Now why would a people so obsessed with rivers and passages want
to "ride" somewhere (having to leave their belongings behind)?
>
> Then it follows that Scythians pursuing the disrupted and
baseless
> Cimmerians would have retraced known routes and supply lines,
allied forces,
> known territory and avoided sorting through all those other
Thracians to get
> to Phrygia.
>
One thing strikes me in these discussions of escape routes: It seems
everyone assumes that while escaping these peoples were in uncharted
waters, areas that were frigtening and hostile. But if there had been
trade along those rivers for thousands of years, doesn't it follow
that to at least some of the people these waters were well known,
since they had been there before with cargo? I am reminded of the
neglected status of the study of Roman shipping, compared to other
subjects, when in actual fact this was the one thing that was the
raison d' of the Roman Empire.
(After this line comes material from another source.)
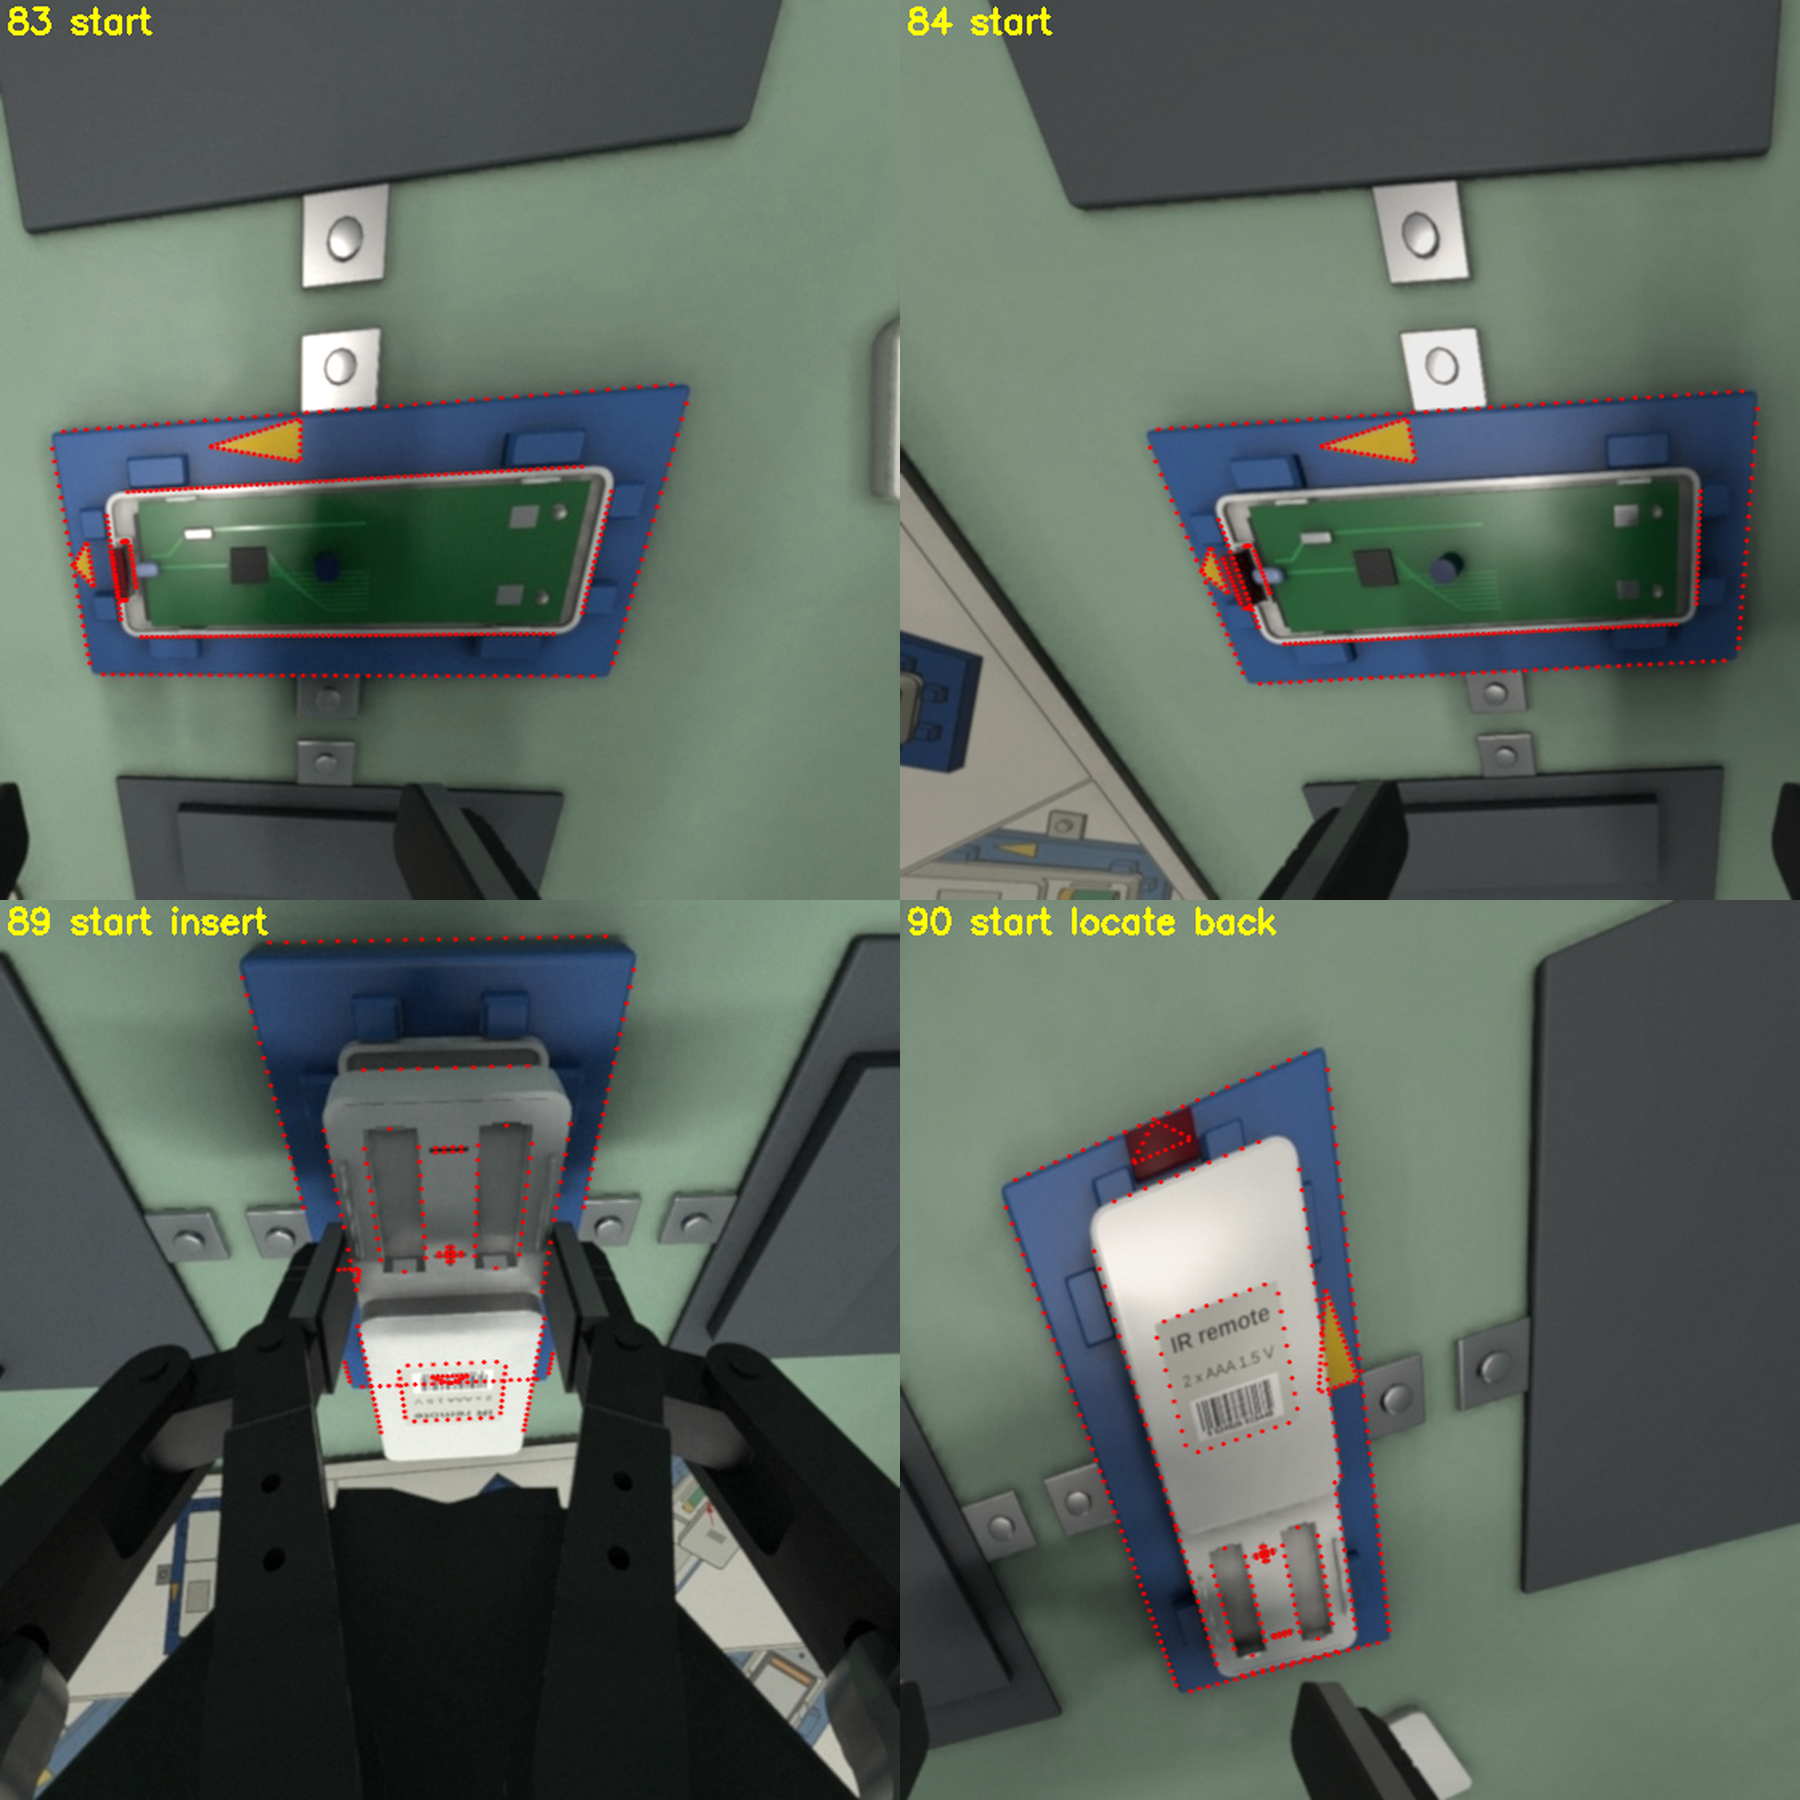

And also of the fact, that in the good
old days, when I was a child, there was common and university
knowledge, and then there was sailor's knowledge, which was a totally
different thing. Eg.: When medieval chroniclers assure us that there
was nothing beyond the sea, who knows what the sailors said then? And
how much of Herodotus was sailors' tales which were traditionally (by
learned stay-at-homes) deemed untrustworthy?
> You and Torsten can argue over Homer's passage and whether he meant
the N.
> Black Sea coast, or the North Sea..But I have an advantage..I
already know
> Torsten favors the Ukraine as a source for his northward movement
from the
> area into Jutland. ( I am positionless on the point :-)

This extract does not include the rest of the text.